On Mon, Aug 29, 2016 at 11:38 PM, Brett Cannon <brett@python.org> wrote:
\> For quick background for those that don't remember, part of PEP 523 proposed
\> adding a co\_extra field to code objects along with making the frame
\> evaluation function pluggable
\> (https://www.python.org/dev/peps/pep-0523/#expanding-pycodeobject). The idea
\> was that things like JITs and debuggers could use the field as a scratch
\> space of sorts to store data related to the code object. People who objected
\> to the new field did either for memory ("it adds another pointer to the
\> struct that won't be typically used"), or for conceptual reasons ("the code
\> object is immutable and you're proposing a mutable field"). The latter is
\> addressed by not exposing the field in Python and clearly stating that code
\> should never expect the field to be filled.
\>
\> For the former issue of whether the memory was worth it, Dino has been
\> testing whether the field is necessary for performance from a JIT
\> perspective.
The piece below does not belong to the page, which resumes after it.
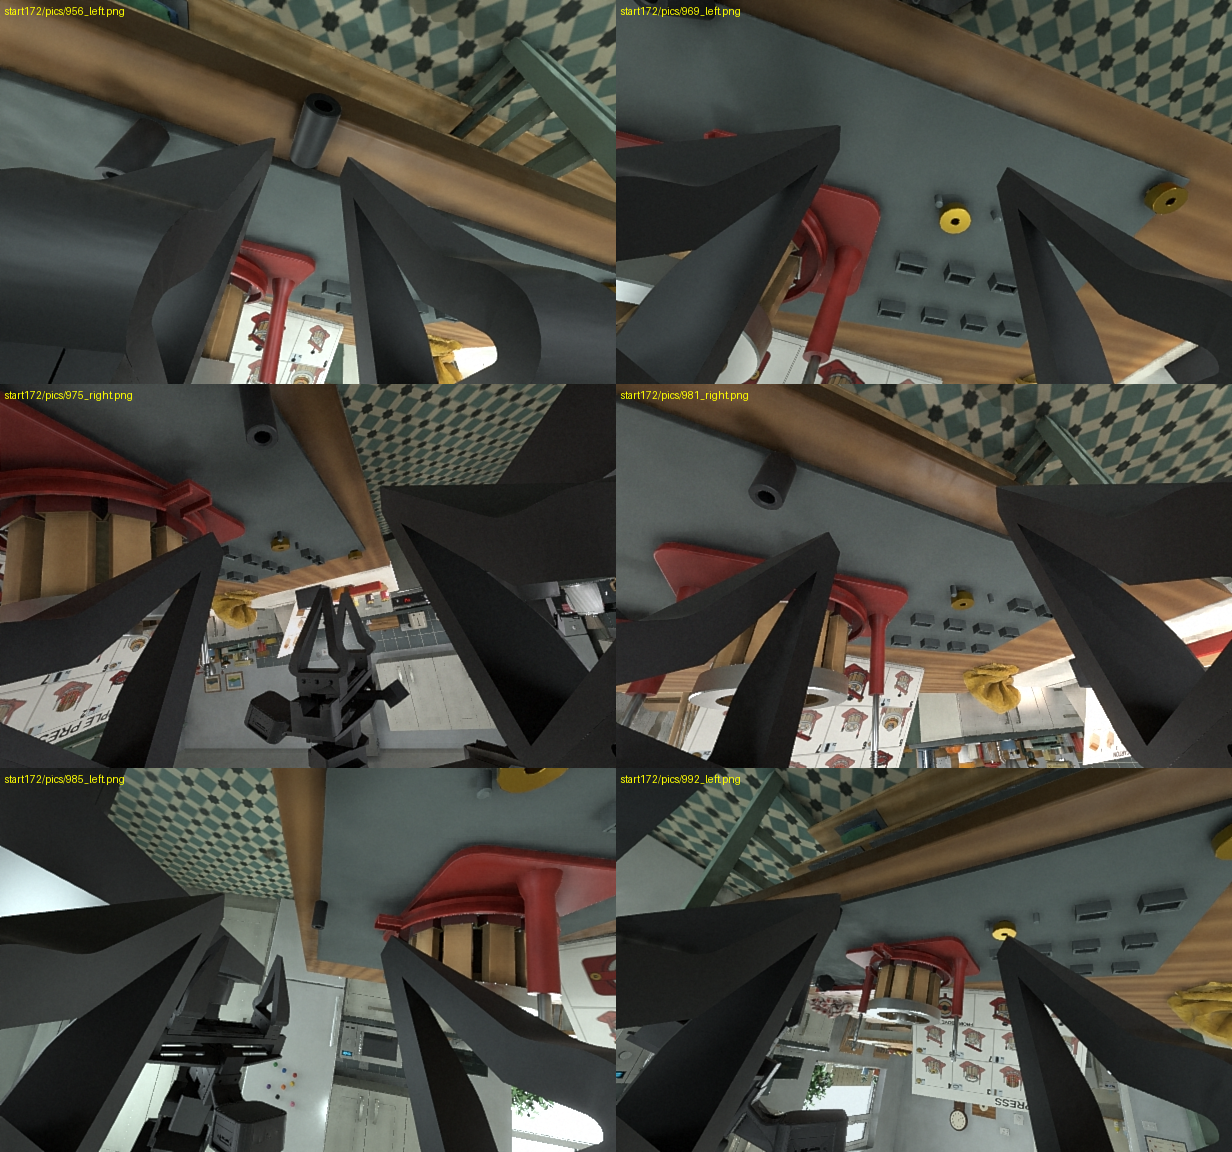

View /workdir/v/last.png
Well, Dino found the time to test Pyjion without the co\_extra
\> field and it isn't pretty. With the field, Pyjion is faster than stock
\> Python in 15 benchmarks
\> (https://github.com/Microsoft/Pyjion/tree/master/Perf). Removing the
\> co\_extra field and using an unordered\_map from the C++ STL drops that number
\> to 2\. Performance is even worse if we try and use a Python dictionary
\> instead.
\>
\> That means we still want to find a solution to attach arbitrary data to code
\> objects without sacrificing performance. One proposal is what's in PEP 523
\> for the extra field. Another option is to make the memory allocator for code
\> objects pluggable and introduce a new flag that signals that the object was
\> created using a non-default allocator. Obviously we prefer the former
\> solution due to its simplicity. :)
\>
\> Anyway, we would like to get this settled this week so that I can get
\> whatever solution we agree to (if any) in next week in time for Python 3.6b1
\> feature freeze that would be greatly appreciated.